It is hard to contest that 2018 is setting up to be the year of The Macallan. As much as the Speyside distillery has been a flagship name in the Scotch industry since time immemorial, this year has seen the brand plastered over headlines month after month, because everything they do has made the news.
Priceless bottles from its archives have surfaced and been auctioned for record-shattering prices; the house released its oldest-ever single malt whisky with the 72-Year-Old, a launch that went in tandem with the unveiling of its new futuristic distillery in Craigellachie. Its four-syllable brand name has dripped from tongues and titles in the spirits industry, and that wave of attention is set to continue with the release of The Macallan Edition No. 4.
A quick refresher for those who don’t know: the Edition series is the Scotch titan’s way of reaching back to the fundamentals of whisky-making. Each Edition is a mixture of whiskies from various casks in The Macallan’s vault, carefully selected by Master Whisky Maker, Bob Dalgarno. A sip transports the drinker to a specific point in the extensive craft process behind the single malt. Editions No. 1 and 2 were flavourful odysseys through the influence of wood on a whisky, and Edition No. 3 was an olfactory expedition that made one understand why aroma was essential to the storied spirit.

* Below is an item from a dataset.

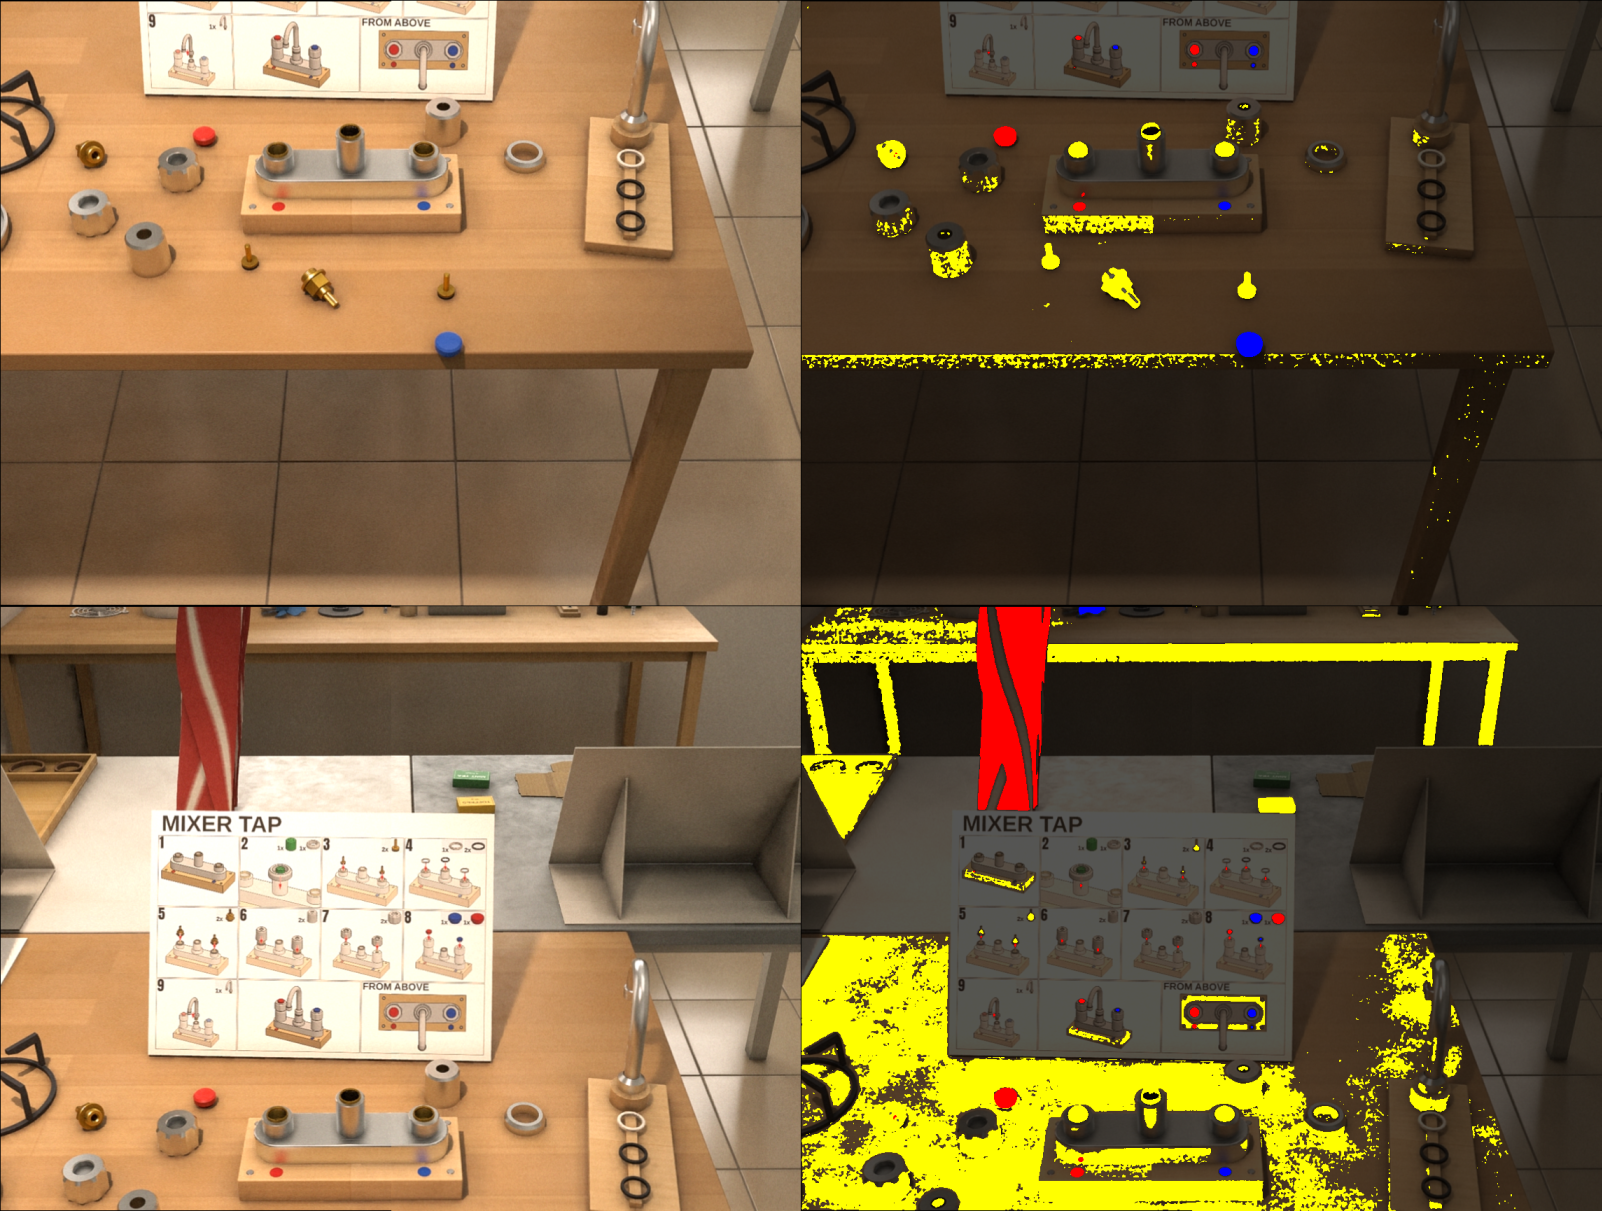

One year later, and we have the fourth instalment to the line. The Macallan returns to wood with this one, honing in on a particular breed that truly reflects the brand’s DNA: sherry-seasoned oak casks.
Whiskies matured in different types of sherry-seasoned casks from European and American oak went into The Macallan Edition No. 4. If you demand technicalities, these seven are first-fill hogshead and butts from Tevasa, as well as American oak hogsheads from Vasyma, both cooperages in Spain; seasoned barrels from sherry producers Jose y Miguel Martin and Diego Martin Rosado; and finally, refill butts and hogsheads from the two continents.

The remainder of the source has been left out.